Iman Boundaoui

Iman Nacer Boundaoui is a somatic practitioner and facilitator with a deep commitment to working with individuals and communities to heal and transform collective, intergenerational and politicized trauma. As a practitioner, she grounds in her indigenous North African cultural and spiritual wisdom lineages, and draws from traditional African-Sufi healing and embodiment practices, which she resources from in her own life and healing.

Iman is also an attorney and has practiced as a social-impact litigator, civil rights litigator and immigrant rights activist and organizer, working with individuals, communities and social justice organizations to curb the impact of state-sponsored discrimination and corrosive profit-driven corporate behavior and policy.

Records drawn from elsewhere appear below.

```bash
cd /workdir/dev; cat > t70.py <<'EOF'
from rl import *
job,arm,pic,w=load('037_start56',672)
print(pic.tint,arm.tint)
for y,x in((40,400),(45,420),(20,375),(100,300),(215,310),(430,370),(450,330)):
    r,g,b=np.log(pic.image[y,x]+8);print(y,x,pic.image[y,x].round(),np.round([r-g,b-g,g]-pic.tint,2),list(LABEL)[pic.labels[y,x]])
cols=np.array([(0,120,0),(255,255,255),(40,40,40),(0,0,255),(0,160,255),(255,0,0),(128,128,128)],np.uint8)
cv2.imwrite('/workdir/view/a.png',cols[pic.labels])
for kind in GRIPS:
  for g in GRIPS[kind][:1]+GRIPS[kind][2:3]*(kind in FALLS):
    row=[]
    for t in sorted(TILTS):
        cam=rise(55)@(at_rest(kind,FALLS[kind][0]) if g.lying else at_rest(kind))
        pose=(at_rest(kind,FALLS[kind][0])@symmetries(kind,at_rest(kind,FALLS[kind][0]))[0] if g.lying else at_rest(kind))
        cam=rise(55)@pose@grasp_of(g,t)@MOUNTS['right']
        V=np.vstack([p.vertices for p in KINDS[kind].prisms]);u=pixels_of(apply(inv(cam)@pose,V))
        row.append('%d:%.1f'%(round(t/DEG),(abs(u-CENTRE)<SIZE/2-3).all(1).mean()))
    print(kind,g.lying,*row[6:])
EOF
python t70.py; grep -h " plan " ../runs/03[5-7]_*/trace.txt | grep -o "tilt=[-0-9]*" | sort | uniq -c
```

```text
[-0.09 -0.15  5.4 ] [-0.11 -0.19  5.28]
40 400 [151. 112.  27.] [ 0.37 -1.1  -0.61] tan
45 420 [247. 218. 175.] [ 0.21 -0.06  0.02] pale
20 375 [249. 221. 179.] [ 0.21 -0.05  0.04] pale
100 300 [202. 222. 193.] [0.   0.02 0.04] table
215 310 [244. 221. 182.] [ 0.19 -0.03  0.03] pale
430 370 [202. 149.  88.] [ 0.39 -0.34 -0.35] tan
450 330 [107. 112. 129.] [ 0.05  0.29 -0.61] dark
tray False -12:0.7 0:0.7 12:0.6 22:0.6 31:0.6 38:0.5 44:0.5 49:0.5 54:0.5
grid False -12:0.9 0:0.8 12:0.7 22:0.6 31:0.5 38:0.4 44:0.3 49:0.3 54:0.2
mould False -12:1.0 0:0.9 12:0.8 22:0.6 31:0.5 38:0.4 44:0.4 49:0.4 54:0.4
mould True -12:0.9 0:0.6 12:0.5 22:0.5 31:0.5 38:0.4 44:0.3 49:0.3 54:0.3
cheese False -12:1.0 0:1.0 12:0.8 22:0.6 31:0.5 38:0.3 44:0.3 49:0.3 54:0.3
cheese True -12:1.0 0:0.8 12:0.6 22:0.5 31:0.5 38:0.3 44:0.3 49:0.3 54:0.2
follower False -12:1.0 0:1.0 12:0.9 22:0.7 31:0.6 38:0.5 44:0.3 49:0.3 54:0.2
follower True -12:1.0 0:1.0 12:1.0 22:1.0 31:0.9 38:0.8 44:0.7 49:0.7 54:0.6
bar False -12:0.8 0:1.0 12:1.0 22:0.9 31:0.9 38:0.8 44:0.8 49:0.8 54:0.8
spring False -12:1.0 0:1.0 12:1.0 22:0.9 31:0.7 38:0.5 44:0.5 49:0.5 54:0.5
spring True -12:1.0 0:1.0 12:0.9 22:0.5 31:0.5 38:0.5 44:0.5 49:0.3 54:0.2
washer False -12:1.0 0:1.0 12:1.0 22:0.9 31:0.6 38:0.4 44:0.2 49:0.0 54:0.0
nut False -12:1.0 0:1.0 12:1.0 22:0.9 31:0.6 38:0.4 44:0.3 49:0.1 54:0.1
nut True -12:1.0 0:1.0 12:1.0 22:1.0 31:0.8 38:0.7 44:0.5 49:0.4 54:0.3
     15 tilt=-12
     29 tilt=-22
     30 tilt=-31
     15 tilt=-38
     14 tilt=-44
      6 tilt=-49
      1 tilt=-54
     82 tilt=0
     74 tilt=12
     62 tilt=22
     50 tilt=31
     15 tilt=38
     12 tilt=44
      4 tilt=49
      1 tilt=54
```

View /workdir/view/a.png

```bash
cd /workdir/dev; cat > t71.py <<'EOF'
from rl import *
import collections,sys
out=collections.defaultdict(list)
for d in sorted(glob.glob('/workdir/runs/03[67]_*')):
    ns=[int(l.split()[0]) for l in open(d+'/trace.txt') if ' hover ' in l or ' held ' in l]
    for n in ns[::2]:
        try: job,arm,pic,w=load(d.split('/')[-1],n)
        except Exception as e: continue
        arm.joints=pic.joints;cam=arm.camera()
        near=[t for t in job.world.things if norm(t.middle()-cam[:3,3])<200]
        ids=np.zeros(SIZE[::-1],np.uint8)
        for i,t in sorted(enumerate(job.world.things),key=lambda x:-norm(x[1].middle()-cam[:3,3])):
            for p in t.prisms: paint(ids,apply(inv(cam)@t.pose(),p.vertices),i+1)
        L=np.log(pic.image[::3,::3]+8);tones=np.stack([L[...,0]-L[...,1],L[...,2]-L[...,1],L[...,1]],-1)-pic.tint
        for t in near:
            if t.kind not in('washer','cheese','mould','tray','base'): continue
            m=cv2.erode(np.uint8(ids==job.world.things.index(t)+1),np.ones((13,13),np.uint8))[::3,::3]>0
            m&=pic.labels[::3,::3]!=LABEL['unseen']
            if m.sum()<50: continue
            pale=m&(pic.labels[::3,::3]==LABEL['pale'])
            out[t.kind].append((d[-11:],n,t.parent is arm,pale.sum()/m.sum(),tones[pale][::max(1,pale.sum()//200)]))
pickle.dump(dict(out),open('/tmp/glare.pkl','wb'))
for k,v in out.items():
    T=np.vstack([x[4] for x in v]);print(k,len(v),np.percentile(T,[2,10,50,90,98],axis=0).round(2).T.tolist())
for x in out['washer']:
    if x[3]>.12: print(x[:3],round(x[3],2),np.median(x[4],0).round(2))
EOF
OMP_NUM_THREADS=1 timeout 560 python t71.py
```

Her experiences working with law and policy to defend human life and dignity led Iman to seek out alternative pathways to working with individuals and communities in their fight for safety, dignity and belonging. After a few years of training with the Strozzi Institute as a practitioner, she is now a teacher-trainee at SI, where she continues the fight for wholeness and justice that she began years ago as a lawyer. When she’s not reading, writing, thinking about, or facilitating embodied transformation and healing work, you can find her hiking and foraging for wild herbs in the Santa Cruz mountains, a place she currently calls home that closely resembles her ancestral homeland in the Atlas Mountains.